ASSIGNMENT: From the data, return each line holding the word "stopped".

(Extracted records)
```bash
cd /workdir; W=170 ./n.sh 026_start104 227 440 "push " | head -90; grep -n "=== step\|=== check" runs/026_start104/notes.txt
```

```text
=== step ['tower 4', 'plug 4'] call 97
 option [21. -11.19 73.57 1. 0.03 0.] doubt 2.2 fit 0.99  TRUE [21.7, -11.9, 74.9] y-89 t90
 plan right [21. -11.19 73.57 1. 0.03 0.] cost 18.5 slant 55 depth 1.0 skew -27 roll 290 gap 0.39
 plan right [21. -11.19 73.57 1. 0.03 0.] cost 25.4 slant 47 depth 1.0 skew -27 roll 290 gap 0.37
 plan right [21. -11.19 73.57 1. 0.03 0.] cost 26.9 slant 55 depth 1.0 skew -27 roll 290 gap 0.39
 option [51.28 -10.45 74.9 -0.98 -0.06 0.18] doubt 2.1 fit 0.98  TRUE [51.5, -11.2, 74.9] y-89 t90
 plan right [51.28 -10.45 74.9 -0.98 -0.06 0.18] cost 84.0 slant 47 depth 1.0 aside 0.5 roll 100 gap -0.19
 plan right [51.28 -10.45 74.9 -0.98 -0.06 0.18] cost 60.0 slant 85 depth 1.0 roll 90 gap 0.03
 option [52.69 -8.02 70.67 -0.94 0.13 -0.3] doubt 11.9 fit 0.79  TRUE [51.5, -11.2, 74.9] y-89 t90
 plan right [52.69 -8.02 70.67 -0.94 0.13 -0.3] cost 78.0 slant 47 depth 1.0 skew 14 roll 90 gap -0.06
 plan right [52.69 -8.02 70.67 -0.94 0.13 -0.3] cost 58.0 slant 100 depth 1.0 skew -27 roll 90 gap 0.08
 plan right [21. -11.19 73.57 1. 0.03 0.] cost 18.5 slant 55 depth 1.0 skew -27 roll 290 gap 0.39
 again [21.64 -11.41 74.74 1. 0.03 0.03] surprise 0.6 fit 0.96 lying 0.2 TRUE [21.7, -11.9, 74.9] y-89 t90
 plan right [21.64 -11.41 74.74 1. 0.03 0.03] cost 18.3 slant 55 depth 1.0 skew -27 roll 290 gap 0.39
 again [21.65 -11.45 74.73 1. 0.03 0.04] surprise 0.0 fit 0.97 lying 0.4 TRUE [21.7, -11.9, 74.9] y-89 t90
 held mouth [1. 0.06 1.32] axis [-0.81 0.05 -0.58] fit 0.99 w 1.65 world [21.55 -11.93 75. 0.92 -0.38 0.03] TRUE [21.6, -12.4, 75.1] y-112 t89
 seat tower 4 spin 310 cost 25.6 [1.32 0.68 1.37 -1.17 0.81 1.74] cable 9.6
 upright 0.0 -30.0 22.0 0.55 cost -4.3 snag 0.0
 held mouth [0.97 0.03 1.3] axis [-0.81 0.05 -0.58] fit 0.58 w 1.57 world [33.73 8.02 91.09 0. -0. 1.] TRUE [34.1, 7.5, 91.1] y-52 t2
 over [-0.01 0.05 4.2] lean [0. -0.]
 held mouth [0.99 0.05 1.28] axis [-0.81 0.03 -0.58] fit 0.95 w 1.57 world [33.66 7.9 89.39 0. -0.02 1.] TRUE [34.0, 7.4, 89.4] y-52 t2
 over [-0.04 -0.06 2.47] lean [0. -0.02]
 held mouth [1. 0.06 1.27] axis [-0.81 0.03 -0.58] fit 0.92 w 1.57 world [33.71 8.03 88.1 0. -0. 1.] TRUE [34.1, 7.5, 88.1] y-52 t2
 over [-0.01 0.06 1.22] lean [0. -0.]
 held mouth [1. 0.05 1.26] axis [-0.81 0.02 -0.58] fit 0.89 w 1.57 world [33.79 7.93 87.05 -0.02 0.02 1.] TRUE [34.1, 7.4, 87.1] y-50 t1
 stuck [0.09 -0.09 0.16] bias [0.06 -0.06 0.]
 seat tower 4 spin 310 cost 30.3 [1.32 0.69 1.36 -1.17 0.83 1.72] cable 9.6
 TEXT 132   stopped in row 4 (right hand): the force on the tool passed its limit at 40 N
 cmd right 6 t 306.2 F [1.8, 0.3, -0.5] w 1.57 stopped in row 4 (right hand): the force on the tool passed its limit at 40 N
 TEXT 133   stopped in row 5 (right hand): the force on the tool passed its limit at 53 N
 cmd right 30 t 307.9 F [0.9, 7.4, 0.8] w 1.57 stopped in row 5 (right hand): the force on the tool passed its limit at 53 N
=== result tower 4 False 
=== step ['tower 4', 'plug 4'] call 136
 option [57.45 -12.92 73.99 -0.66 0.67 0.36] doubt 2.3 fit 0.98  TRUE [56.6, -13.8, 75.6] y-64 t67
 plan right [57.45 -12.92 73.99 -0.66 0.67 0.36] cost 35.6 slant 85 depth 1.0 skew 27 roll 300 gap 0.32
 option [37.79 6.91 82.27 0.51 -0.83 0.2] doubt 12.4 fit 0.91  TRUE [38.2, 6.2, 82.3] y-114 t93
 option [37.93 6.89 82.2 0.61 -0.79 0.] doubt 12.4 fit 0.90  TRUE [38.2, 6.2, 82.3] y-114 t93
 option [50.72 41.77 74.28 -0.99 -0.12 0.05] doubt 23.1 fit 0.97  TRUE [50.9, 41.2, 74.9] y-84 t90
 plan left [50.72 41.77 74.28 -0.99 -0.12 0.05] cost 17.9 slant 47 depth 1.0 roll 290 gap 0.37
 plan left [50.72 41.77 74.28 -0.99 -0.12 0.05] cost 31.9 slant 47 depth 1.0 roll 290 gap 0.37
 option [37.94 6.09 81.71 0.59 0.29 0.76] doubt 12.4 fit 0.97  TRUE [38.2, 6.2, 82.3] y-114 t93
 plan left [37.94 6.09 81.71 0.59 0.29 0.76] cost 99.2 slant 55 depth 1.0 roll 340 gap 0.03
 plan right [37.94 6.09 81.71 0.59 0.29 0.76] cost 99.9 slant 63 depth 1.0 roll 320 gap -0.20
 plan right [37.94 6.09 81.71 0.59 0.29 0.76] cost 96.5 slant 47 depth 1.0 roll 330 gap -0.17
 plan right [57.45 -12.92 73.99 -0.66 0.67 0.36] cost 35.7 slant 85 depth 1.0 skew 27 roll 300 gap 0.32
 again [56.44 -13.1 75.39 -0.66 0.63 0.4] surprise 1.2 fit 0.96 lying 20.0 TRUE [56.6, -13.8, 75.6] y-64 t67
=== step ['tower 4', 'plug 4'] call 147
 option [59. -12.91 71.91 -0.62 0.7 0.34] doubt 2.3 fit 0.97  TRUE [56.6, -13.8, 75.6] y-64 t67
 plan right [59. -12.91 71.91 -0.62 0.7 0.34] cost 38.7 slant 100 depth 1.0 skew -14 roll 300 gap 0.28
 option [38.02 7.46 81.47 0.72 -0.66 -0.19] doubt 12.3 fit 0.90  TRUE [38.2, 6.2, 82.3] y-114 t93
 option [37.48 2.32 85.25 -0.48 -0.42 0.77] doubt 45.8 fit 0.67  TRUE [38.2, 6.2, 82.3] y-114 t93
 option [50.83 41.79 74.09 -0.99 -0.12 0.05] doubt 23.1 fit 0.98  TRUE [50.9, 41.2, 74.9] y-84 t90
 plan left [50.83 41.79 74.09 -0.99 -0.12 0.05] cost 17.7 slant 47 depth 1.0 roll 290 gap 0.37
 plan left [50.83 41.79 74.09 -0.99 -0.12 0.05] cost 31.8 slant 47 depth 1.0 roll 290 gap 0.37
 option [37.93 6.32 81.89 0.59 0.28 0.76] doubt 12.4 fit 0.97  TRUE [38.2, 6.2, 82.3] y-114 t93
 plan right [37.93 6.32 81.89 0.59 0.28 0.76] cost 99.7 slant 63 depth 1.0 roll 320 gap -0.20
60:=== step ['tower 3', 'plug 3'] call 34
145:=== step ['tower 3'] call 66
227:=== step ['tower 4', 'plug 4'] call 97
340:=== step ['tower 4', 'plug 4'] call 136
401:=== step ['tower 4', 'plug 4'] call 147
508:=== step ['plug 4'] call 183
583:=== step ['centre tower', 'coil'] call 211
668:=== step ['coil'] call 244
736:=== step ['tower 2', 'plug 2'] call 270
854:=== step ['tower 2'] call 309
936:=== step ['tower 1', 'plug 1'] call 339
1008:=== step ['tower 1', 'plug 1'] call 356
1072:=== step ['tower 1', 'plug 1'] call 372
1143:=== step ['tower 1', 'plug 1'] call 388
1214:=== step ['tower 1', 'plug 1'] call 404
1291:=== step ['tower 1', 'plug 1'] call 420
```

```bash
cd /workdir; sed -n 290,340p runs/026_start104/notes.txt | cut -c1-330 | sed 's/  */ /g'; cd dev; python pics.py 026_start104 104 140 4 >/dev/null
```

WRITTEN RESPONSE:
 TEXT 132   stopped in row 4 (right hand): the force on the tool passed its limit at 40 N
 cmd right 6 t 306.2 F [1.8, 0.3, -0.5] w 1.57 stopped in row 4 (right hand): the force on the tool passed its limit at 40 N
 TEXT 133   stopped in row 5 (right hand): the force on the tool passed its limit at 53 N
 cmd right 30 t 307.9 F [0.9, 7.4, 0.8] w 1.57 stopped in row 5 (right hand): the force on the tool passed its limit at 53 N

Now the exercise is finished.